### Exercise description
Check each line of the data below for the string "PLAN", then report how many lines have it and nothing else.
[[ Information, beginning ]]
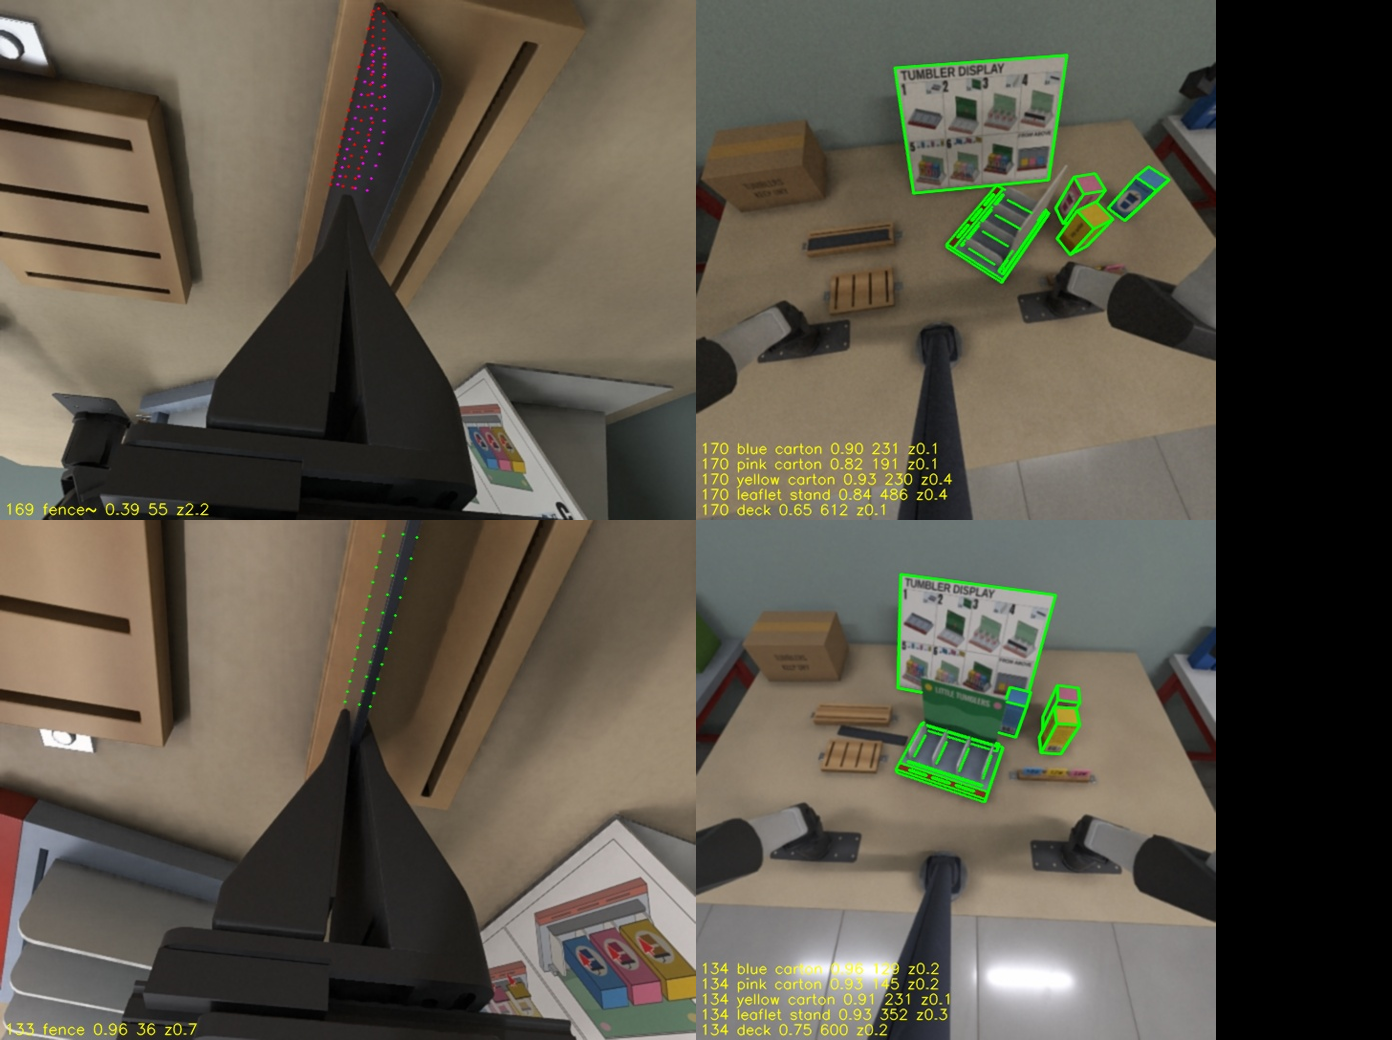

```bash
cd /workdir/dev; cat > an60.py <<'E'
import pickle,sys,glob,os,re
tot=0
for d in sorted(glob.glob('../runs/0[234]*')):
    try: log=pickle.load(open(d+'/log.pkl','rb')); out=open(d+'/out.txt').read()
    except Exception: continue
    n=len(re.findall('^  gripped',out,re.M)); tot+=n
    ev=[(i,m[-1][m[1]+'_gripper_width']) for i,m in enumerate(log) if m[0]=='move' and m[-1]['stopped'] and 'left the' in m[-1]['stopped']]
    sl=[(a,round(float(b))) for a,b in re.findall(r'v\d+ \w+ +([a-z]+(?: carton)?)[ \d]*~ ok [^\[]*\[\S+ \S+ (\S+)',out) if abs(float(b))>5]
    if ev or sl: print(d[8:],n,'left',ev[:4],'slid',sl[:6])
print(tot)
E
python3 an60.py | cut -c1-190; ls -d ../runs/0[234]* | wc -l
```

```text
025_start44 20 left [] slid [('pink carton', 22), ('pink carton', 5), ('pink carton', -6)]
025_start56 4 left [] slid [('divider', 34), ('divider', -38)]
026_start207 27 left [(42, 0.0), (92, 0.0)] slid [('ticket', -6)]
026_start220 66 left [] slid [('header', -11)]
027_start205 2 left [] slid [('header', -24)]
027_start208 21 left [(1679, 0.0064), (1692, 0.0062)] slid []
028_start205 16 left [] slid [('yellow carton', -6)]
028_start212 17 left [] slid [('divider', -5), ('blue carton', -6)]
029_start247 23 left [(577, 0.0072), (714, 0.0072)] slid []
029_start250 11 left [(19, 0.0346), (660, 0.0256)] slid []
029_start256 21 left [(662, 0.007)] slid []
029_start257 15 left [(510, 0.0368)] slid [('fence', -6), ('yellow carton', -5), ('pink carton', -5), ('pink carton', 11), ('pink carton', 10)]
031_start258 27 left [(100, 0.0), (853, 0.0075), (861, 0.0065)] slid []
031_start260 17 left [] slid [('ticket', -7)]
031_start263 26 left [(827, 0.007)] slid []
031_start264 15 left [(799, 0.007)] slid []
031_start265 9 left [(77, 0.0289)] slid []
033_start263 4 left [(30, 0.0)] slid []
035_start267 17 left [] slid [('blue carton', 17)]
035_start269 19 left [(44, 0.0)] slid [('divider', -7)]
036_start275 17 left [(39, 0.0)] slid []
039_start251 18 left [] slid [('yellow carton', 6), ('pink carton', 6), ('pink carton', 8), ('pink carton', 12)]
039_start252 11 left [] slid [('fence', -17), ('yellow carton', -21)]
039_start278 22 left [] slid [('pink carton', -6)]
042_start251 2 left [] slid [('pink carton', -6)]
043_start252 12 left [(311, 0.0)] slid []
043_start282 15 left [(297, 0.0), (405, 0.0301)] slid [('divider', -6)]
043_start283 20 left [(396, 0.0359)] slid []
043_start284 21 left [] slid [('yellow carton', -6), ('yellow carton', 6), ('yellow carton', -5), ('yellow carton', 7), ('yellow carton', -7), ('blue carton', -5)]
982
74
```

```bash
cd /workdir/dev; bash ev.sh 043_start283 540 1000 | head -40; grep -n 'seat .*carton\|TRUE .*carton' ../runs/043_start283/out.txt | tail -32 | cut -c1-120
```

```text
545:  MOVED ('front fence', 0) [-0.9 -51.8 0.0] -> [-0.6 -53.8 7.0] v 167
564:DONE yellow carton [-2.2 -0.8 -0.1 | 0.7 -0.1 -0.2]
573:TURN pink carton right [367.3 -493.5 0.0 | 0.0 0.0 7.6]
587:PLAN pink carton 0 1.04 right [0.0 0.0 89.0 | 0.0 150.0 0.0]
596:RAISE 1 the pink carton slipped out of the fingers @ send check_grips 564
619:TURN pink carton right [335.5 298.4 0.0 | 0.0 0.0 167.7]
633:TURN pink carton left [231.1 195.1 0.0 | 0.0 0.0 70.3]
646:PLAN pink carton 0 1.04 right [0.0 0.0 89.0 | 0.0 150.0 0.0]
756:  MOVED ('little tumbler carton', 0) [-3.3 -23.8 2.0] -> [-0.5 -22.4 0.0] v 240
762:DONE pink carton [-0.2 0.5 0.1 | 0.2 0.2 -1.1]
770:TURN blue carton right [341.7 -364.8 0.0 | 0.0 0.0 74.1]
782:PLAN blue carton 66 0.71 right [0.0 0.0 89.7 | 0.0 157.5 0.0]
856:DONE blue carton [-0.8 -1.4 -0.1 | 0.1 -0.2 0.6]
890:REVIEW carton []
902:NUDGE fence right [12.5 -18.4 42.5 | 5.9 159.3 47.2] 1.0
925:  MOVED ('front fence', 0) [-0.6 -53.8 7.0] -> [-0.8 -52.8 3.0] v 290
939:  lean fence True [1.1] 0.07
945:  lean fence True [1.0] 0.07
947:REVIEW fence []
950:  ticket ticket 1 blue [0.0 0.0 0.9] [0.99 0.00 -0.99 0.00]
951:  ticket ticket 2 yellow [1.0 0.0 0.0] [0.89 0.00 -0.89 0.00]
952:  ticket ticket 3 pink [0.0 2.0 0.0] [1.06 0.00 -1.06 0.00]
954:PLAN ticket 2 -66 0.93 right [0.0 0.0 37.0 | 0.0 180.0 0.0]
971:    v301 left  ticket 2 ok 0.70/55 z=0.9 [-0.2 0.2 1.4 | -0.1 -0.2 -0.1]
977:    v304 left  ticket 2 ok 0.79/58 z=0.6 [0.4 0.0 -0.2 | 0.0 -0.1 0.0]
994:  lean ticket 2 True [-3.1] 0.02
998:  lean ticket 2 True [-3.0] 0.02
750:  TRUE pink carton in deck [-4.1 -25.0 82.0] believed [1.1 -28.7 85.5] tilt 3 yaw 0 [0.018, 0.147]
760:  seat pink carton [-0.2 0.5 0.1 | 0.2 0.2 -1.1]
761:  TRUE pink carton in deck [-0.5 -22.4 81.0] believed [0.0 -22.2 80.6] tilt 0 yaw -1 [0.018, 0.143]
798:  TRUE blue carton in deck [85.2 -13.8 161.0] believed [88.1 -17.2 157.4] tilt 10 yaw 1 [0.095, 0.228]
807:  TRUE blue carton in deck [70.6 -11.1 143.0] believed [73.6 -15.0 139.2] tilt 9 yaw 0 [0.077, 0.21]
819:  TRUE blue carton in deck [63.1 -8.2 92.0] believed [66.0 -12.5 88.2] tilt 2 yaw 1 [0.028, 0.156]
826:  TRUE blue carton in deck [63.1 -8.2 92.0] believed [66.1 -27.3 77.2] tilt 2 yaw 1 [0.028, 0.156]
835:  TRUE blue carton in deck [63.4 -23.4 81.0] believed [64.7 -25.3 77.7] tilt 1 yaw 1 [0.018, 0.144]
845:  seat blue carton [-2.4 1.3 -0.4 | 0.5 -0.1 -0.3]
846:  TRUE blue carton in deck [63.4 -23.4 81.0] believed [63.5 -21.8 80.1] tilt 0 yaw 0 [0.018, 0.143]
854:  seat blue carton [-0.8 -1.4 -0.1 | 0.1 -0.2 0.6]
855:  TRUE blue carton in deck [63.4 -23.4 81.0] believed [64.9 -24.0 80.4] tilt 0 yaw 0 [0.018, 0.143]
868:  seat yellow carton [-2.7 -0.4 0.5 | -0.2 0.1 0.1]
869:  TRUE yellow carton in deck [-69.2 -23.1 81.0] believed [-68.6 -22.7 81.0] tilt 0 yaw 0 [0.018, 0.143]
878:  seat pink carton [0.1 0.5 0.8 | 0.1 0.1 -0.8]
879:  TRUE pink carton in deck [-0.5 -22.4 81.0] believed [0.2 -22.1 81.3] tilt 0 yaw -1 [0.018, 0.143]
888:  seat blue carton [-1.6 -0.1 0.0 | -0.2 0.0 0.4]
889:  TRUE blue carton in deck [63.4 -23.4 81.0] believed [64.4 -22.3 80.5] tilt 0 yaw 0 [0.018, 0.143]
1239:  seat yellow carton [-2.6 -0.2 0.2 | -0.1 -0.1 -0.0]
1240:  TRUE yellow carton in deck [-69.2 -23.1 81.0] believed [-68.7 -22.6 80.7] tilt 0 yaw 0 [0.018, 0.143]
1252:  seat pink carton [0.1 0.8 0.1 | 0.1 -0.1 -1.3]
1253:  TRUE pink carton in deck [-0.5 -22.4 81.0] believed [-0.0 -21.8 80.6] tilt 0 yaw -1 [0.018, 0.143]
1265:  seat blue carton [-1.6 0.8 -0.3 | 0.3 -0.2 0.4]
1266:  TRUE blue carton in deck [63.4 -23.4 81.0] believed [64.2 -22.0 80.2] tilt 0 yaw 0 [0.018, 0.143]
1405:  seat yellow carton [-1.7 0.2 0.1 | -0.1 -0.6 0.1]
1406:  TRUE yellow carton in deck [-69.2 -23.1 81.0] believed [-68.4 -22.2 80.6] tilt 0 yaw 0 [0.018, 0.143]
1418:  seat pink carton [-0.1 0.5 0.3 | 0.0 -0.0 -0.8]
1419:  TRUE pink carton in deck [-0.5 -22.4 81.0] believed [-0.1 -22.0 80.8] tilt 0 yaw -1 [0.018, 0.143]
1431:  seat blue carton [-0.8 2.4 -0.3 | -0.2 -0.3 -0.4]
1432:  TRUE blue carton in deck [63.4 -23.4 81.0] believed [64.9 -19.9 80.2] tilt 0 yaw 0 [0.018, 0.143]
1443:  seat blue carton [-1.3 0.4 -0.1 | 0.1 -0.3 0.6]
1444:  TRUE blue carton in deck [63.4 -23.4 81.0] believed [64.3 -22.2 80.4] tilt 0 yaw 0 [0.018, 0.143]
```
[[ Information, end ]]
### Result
4